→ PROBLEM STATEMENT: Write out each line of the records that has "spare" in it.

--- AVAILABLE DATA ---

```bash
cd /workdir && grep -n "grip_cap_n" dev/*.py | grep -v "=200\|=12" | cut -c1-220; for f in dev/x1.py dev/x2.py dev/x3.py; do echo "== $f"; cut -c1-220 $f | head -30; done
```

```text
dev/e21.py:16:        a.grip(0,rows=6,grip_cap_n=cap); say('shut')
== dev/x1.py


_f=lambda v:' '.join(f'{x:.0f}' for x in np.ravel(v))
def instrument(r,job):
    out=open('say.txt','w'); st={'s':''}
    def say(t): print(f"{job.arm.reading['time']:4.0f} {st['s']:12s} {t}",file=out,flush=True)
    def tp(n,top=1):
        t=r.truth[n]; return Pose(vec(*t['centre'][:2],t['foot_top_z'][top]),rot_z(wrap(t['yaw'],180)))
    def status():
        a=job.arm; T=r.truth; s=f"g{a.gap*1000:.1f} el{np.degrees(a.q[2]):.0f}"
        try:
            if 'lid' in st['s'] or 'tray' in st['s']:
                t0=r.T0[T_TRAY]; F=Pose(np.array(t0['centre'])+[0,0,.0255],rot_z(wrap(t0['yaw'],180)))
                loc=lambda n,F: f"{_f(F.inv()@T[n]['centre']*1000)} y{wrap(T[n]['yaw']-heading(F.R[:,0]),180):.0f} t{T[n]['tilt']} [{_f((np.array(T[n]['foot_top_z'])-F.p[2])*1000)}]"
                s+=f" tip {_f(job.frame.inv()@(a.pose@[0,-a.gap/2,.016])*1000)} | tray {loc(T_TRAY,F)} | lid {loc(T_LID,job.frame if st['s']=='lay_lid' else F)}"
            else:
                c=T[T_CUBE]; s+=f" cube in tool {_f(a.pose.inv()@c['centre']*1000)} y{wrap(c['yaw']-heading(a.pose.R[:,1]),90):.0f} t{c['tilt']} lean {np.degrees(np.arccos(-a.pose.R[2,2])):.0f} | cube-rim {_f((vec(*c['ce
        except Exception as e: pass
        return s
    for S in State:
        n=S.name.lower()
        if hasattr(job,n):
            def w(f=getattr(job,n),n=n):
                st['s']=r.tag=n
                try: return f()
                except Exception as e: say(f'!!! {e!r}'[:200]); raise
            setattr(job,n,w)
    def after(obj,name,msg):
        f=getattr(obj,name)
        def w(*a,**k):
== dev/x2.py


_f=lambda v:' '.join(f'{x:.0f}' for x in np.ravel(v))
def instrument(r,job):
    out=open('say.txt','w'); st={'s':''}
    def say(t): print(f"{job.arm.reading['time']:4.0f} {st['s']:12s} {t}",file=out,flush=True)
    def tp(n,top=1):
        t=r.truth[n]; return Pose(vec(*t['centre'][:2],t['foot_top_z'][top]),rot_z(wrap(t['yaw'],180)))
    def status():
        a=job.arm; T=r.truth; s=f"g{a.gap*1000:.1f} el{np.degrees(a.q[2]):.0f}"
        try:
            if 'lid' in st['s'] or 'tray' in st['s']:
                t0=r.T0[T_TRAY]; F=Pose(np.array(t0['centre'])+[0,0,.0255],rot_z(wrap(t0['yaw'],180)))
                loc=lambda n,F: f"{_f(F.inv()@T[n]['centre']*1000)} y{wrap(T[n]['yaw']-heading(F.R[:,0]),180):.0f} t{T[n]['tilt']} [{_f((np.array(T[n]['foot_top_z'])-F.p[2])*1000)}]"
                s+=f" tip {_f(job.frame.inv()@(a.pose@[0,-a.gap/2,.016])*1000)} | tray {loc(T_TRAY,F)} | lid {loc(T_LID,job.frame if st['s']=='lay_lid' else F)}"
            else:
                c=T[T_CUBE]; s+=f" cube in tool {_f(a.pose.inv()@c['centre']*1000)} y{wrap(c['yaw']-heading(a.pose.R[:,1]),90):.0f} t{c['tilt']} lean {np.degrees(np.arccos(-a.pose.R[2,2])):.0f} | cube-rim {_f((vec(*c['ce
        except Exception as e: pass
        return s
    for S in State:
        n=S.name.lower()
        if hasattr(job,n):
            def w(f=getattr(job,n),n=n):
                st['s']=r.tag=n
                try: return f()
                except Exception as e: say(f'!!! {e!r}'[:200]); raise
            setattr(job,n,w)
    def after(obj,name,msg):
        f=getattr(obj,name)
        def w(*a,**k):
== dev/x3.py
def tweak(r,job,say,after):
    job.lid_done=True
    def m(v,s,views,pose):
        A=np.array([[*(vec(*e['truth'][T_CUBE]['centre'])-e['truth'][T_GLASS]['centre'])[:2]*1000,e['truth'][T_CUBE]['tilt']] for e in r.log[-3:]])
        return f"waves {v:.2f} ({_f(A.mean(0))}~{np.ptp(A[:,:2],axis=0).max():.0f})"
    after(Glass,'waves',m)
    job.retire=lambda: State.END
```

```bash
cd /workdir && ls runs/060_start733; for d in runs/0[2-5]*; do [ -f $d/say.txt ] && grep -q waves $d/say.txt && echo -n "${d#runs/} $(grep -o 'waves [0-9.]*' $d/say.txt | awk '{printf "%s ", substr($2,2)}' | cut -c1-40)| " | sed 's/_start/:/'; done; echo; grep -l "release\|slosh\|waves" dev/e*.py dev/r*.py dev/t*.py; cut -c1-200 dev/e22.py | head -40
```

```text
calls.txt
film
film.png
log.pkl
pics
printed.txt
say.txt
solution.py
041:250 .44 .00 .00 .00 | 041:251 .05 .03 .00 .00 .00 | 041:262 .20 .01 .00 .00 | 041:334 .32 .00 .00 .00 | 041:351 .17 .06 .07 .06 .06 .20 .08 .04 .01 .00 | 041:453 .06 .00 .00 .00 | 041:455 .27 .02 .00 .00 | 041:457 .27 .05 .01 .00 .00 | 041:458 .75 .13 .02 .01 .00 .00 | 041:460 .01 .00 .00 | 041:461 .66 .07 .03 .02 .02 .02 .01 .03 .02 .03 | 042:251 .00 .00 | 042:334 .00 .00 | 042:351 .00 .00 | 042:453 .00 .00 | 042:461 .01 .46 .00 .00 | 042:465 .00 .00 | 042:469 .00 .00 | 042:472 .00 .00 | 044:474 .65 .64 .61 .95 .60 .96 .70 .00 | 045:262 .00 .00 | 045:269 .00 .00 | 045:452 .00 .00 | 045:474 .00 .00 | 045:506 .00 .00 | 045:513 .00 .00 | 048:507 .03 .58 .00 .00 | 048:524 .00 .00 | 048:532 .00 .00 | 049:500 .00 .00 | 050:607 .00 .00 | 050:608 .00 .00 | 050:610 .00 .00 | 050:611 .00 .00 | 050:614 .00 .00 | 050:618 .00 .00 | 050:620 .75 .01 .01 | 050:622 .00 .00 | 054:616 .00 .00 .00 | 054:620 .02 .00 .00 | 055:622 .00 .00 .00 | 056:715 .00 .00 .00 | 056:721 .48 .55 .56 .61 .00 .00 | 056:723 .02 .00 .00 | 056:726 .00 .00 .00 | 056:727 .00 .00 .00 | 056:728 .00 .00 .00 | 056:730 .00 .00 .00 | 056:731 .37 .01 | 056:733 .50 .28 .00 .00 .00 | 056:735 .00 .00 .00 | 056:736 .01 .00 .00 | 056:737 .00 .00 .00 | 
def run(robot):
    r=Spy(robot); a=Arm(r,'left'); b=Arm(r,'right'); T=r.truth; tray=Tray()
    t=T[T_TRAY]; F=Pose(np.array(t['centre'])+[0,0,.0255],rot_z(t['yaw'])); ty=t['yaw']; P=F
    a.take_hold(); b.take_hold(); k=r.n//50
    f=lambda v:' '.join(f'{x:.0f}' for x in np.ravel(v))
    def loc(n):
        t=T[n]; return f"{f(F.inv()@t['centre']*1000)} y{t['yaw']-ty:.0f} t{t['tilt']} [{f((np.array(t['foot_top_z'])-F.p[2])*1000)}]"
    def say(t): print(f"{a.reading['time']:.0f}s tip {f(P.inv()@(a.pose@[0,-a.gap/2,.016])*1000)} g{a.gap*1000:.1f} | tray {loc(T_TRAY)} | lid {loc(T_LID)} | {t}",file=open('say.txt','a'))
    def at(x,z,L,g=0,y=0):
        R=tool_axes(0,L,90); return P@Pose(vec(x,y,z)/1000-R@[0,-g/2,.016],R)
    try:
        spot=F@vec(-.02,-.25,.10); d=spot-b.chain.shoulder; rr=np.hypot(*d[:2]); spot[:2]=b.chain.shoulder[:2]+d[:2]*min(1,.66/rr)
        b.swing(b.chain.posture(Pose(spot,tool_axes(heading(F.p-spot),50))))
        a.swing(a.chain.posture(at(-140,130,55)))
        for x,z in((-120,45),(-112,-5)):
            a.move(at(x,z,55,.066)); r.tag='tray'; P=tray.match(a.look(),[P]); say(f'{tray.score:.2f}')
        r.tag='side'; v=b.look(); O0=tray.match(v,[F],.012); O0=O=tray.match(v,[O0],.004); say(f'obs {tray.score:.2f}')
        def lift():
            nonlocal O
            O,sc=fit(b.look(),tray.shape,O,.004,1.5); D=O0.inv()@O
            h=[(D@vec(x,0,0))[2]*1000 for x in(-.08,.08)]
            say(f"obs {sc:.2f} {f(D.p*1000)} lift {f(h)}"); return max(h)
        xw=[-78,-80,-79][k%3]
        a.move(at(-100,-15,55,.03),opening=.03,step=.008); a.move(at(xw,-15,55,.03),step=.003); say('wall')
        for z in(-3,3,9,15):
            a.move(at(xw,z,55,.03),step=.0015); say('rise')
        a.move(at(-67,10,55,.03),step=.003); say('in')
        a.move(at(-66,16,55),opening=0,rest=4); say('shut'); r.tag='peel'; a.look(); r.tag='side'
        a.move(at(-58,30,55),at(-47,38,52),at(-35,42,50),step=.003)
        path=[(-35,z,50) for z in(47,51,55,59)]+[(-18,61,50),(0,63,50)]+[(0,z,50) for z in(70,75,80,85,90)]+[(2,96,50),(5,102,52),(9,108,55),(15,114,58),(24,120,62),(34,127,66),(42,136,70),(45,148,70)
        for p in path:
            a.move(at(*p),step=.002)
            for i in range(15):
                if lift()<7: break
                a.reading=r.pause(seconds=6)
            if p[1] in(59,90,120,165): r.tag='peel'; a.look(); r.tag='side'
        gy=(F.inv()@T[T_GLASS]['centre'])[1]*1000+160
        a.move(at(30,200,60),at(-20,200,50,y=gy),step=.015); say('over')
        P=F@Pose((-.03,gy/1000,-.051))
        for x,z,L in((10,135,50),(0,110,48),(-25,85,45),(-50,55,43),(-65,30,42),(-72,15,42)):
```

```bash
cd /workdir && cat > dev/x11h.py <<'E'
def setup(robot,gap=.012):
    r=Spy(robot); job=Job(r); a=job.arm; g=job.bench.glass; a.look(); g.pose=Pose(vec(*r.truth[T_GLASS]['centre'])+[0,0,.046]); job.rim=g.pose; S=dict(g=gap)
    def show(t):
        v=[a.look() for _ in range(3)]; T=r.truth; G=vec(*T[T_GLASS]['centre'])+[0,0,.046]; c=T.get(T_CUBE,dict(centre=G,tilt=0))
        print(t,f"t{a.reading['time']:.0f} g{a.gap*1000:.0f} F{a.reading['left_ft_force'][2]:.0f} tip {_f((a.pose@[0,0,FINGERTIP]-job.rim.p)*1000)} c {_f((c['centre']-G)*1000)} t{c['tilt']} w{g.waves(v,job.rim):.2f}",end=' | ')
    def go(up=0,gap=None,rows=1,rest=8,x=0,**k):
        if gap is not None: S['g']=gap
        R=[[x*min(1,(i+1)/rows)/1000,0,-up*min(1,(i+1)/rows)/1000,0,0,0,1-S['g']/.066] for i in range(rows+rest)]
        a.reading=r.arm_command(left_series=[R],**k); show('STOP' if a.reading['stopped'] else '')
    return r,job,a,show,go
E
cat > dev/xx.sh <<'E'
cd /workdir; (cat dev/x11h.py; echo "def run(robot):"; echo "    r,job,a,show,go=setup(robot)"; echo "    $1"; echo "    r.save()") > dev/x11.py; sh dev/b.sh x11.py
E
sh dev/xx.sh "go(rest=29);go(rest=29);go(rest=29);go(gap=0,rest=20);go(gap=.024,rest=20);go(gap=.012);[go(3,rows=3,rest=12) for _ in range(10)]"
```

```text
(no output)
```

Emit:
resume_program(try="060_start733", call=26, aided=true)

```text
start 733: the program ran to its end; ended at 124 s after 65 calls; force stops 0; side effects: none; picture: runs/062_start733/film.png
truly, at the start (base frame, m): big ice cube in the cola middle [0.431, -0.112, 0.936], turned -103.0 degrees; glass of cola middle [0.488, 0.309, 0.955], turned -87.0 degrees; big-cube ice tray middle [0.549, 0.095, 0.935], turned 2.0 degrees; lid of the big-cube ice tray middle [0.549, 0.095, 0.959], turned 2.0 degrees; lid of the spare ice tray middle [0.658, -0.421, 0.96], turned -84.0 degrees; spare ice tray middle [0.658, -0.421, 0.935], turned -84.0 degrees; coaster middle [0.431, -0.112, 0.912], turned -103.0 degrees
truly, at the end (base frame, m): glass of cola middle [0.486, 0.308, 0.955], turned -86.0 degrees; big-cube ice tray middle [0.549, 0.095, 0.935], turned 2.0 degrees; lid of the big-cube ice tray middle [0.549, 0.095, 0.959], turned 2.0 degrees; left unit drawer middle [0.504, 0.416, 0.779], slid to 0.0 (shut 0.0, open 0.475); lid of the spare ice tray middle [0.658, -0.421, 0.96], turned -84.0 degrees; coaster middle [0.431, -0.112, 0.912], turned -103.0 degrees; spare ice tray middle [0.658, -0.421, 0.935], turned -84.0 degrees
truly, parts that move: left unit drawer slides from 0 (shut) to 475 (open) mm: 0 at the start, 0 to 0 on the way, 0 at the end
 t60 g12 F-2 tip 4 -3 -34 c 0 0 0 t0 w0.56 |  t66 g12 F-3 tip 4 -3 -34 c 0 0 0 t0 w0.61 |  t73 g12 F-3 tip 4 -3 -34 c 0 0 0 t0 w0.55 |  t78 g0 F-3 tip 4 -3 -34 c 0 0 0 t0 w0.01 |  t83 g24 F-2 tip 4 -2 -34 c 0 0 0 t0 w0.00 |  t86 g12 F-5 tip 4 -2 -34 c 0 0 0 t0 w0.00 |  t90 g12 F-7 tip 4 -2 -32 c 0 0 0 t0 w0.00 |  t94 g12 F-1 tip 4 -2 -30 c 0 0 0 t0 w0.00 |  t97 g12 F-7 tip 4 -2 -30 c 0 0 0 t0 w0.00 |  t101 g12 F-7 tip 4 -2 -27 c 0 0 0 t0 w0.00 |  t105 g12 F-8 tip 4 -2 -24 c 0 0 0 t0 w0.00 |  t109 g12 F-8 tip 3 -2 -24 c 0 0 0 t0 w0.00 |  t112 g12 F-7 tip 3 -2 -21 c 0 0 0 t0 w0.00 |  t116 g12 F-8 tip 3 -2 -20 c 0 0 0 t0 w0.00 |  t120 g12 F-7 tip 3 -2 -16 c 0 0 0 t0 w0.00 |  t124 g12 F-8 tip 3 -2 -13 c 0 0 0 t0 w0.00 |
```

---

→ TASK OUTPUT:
truly, at the start (base frame, m): big ice cube in the cola middle [0.431, -0.112, 0.936], turned -103.0 degrees; glass of cola middle [0.488, 0.309, 0.955], turned -87.0 degrees; big-cube ice tray middle [0.549, 0.095, 0.935], turned 2.0 degrees; lid of the big-cube ice tray middle [0.549, 0.095, 0.959], turned 2.0 degrees; lid of the spare ice tray middle [0.658, -0.421, 0.96], turned -84.0 degrees; spare ice tray middle [0.658, -0.421, 0.935], turned -84.0 degrees; coaster middle [0.431, -0.112, 0.912], turned -103.0 degrees
truly, at the end (base frame, m): glass of cola middle [0.486, 0.308, 0.955], turned -86.0 degrees; big-cube ice tray middle [0.549, 0.095, 0.935], turned 2.0 degrees; lid of the big-cube ice tray middle [0.549, 0.095, 0.959], turned 2.0 degrees; left unit drawer middle [0.504, 0.416, 0.779], slid to 0.0 (shut 0.0, open 0.475); lid of the spare ice tray middle [0.658, -0.421, 0.96], turned -84.0 degrees; coaster middle [0.431, -0.112, 0.912], turned -103.0 degrees; spare ice tray middle [0.658, -0.421, 0.935], turned -84.0 degrees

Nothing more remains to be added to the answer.